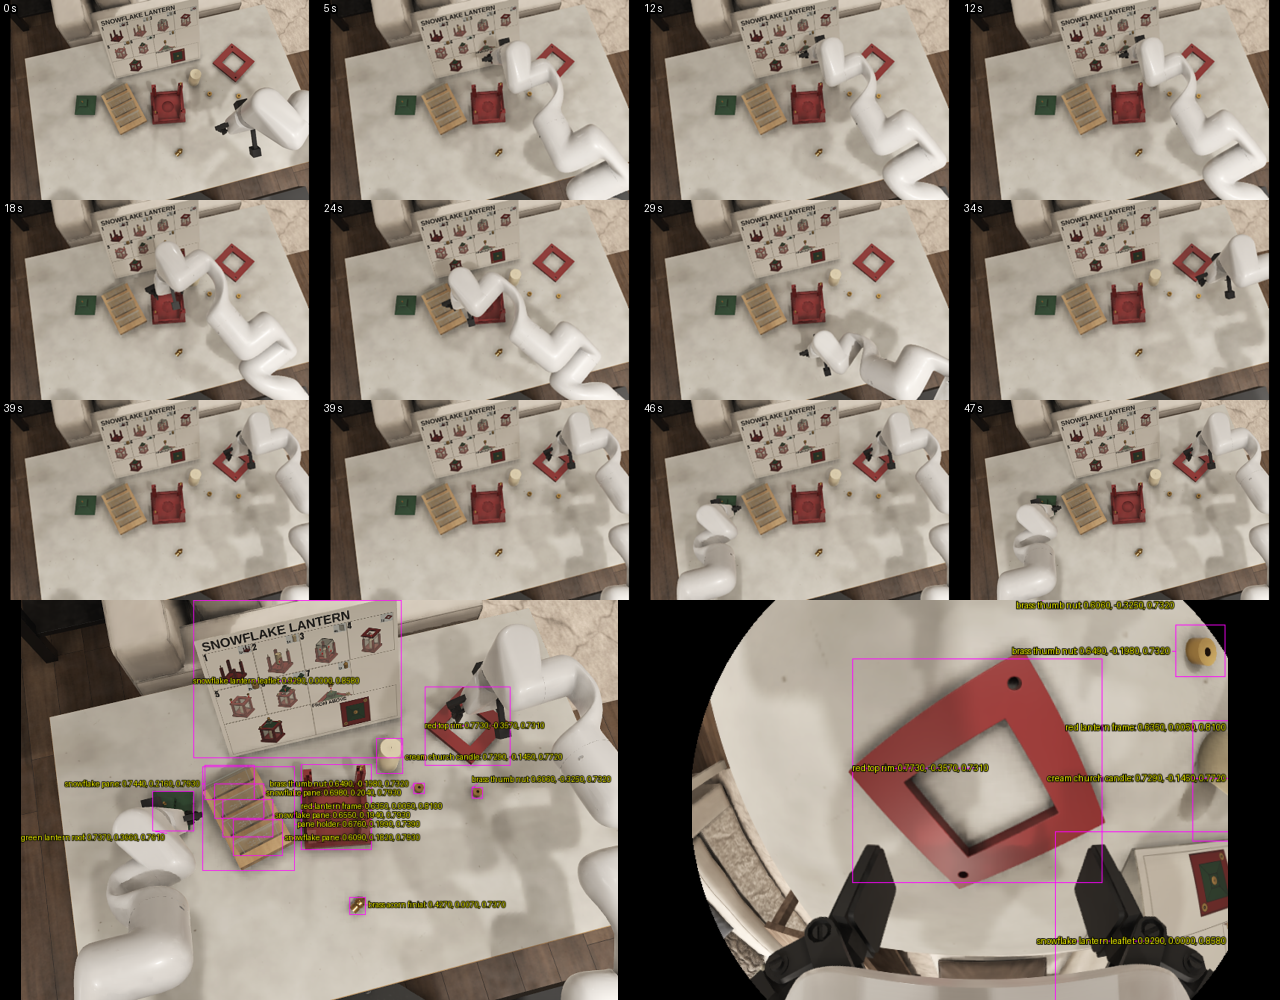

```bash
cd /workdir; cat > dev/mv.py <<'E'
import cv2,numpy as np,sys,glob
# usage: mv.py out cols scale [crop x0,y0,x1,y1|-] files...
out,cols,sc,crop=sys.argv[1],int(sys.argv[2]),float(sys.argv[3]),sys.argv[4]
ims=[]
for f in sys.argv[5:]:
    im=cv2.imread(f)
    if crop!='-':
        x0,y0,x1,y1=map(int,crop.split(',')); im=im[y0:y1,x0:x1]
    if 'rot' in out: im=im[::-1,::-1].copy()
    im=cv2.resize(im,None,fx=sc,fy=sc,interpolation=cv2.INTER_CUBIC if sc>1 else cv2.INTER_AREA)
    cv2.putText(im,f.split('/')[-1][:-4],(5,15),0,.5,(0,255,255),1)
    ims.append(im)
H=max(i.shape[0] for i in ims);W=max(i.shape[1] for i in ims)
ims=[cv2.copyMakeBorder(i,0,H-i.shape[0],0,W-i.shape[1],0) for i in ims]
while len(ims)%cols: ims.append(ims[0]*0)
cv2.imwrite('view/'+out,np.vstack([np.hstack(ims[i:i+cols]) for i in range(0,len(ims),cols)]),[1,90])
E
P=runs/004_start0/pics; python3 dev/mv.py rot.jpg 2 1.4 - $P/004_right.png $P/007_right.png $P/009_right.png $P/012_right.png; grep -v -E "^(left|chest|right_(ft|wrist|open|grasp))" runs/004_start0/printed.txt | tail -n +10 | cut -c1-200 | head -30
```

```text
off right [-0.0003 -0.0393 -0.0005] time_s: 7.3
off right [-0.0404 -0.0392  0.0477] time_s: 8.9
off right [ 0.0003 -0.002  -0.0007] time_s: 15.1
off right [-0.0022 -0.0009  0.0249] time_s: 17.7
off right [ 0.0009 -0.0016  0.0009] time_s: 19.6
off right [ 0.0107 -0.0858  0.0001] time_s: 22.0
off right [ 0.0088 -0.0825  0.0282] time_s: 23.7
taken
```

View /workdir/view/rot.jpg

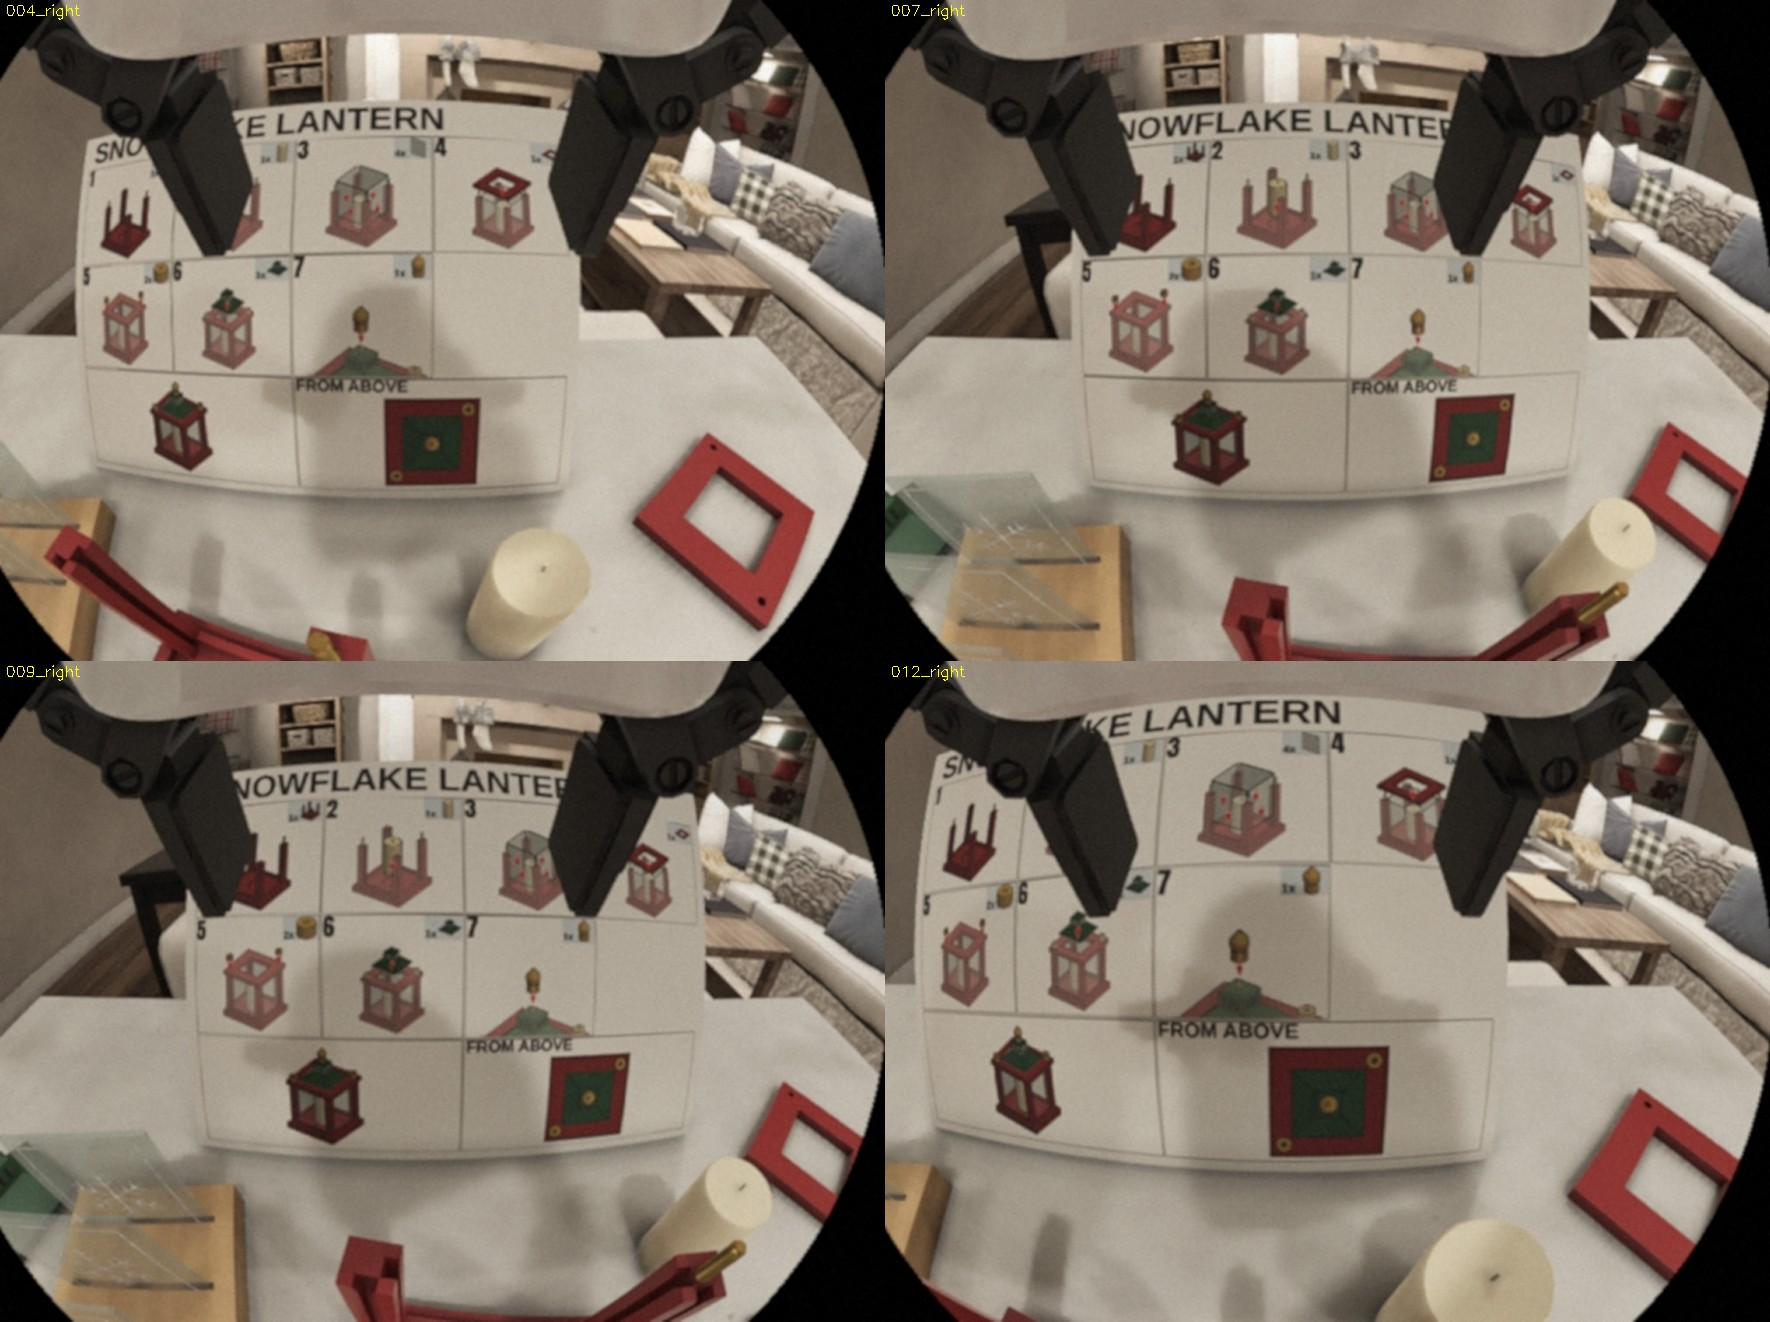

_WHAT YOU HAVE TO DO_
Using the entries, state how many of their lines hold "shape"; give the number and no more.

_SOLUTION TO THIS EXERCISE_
2